Retail projects include the LVMH-owned department store La Samaritaine; goop MRKT Toronto; Bergdorf Goodman; Barneys New York; Louis Vuitton Hong Kong; Lane Crawford Home Hong Kong; Printemps Paris; Tiffany & Co., Wall Street, New York; and The Palace Muli, Beijing.

== Product ==
Yabu Pushelberg has designed product collections including Man of Parts, B&B Italia, Collection Particulière, De Padova, Eggersmann, Fantini, Glas Italia, Henge, Lasvit, Ligne Roset, Linteloo, Marset, Molteni&C, Neinkämper, Pampaloni, Salvatori, Tai Ping, Tribu, Van Rossum, Warp and Weft, HC28, cc-tapis, Zucchetti, MDF Italia, Leolux, CEA, and Stellar Works.
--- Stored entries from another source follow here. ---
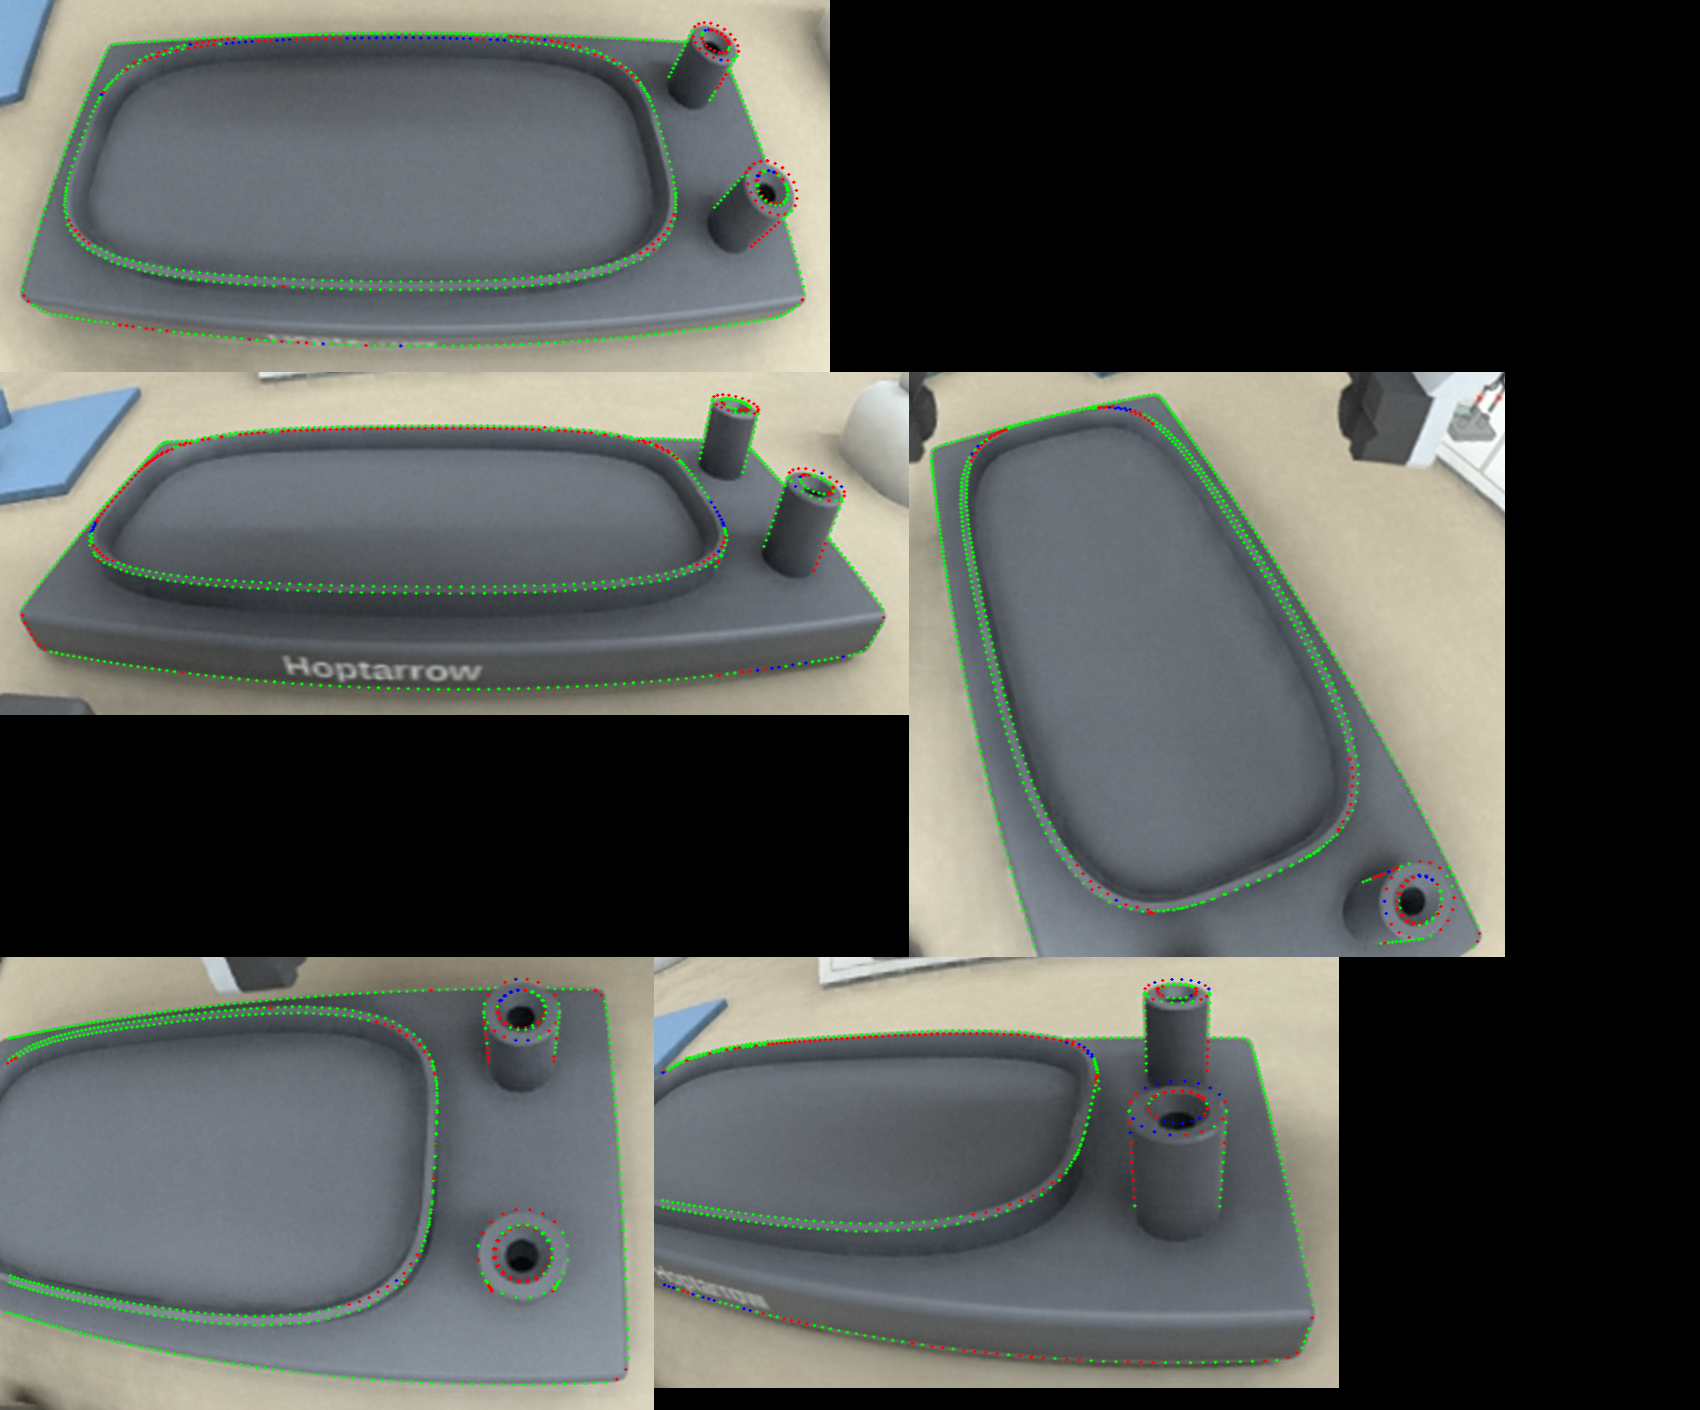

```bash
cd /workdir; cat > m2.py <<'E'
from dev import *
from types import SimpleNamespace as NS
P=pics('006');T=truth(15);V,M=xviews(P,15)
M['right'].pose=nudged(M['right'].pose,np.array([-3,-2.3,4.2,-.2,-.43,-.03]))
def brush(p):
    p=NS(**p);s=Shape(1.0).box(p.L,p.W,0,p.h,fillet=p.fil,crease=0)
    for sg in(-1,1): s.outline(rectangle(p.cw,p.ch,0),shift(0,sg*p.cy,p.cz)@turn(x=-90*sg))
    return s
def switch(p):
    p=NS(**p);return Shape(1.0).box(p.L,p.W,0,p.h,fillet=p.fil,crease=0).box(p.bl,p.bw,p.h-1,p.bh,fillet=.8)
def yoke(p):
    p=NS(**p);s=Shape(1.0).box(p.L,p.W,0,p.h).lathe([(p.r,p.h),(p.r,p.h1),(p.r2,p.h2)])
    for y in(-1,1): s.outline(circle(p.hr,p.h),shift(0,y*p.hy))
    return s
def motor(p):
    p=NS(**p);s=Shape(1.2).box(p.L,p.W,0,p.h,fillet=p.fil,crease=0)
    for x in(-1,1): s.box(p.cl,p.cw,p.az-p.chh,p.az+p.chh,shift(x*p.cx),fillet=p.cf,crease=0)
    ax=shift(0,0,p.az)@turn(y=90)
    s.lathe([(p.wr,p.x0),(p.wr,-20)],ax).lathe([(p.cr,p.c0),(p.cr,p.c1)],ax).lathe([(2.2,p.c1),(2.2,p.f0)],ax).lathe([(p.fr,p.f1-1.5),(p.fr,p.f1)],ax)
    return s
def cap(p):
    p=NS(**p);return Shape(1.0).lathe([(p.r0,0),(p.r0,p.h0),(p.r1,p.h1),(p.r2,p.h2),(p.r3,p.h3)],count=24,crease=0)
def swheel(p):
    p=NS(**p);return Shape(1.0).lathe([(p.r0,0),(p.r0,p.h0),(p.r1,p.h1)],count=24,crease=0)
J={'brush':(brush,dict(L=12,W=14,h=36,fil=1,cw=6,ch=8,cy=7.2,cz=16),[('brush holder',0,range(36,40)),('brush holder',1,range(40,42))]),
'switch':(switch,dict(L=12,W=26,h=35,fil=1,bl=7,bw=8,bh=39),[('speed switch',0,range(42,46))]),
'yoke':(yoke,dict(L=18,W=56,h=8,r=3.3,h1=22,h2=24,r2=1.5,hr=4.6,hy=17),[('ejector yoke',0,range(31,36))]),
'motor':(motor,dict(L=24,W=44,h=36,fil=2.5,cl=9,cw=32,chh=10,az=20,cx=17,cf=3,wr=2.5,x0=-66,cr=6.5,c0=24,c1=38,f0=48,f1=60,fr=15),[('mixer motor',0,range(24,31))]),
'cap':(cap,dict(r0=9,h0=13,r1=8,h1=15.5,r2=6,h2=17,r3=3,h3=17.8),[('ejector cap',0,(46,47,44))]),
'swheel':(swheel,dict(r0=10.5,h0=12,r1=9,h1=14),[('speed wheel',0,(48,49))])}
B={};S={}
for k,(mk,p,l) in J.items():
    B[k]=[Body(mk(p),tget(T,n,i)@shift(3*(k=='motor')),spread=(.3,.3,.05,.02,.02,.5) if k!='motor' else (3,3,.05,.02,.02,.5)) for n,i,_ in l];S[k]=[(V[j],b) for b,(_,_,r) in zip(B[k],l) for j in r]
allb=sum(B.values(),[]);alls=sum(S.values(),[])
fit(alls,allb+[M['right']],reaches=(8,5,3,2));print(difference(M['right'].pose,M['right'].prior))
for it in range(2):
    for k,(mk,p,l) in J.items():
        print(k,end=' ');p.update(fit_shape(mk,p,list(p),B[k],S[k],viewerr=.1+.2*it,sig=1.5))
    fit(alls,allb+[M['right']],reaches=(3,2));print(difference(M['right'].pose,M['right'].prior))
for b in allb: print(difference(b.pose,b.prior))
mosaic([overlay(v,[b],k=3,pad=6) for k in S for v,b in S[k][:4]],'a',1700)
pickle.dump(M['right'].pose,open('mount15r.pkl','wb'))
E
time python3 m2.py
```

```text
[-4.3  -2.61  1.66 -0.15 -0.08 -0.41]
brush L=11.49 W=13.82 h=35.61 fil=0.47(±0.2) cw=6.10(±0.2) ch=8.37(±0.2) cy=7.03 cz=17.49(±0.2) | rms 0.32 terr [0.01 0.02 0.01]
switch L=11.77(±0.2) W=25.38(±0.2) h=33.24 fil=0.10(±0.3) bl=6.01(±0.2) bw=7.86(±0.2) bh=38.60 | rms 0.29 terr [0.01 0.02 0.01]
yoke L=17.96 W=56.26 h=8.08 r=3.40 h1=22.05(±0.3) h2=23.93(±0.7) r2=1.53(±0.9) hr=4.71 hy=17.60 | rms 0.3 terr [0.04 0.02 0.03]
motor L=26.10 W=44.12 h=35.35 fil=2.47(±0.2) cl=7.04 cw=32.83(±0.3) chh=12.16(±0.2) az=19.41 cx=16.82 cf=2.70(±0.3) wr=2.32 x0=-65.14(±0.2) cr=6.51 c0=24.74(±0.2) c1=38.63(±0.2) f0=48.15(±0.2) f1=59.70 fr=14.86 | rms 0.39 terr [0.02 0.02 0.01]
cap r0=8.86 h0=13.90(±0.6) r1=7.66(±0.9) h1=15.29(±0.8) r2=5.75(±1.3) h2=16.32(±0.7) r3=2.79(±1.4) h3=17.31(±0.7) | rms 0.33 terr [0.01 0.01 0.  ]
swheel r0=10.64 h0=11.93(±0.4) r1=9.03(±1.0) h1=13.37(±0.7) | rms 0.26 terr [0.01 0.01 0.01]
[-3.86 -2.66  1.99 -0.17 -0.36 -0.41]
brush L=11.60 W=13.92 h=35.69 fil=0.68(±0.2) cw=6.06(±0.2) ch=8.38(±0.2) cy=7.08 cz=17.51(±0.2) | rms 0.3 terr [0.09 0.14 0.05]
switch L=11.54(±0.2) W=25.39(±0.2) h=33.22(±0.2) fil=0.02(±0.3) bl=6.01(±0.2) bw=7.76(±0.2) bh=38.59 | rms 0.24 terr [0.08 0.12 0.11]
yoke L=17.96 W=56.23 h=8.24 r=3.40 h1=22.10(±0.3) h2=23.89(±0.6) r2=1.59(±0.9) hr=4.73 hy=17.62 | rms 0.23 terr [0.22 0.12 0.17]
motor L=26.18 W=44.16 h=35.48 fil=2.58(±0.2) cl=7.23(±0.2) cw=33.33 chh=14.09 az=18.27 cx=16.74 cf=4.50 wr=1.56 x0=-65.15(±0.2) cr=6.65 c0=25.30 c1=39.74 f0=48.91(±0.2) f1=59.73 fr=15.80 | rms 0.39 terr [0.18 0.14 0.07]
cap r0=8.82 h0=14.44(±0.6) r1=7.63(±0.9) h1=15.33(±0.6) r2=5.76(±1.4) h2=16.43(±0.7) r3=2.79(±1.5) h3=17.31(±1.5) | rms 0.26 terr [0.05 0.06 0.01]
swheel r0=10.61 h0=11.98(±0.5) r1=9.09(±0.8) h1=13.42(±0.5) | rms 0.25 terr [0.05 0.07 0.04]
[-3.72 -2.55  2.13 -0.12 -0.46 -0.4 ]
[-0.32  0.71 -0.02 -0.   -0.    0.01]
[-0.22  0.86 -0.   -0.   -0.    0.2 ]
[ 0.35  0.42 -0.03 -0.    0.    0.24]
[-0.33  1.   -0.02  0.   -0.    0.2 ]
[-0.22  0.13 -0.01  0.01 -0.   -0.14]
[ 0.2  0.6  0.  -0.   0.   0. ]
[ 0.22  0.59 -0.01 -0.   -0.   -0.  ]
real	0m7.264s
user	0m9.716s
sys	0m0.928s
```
Several of the studio’s product collections have been introduced at Salone del Mobile in Milan, 3 Days of Design in Copenhagen, and ICFF Shanghai.

== Education ==

=== Scholarships ===
As alumni of Ryerson University, George Yabu and Glenn Pushelberg created a permanent scholarship and internship program. The Yabu Pushelberg Award for Innovation in Interior Design supports student entrepreneurs and provides professional mentorship.

In 2016, Yabu Pushelberg created the Yabu Pushelberg Endowed Scholarship Fund at The New School, supporting a permanent named scholarship for a student in the Interior Design Program at Parsons.

==Awards==
Yabu Pushelberg has received several industry awards: AD 100 Hall of Fame, BoF 500, Design Studio of the Year Public Vote, and Elle Decor A-List Designers. In 2014, founders George Yabu and Glenn Pushelberg were appointed Officers of the Order of Canada.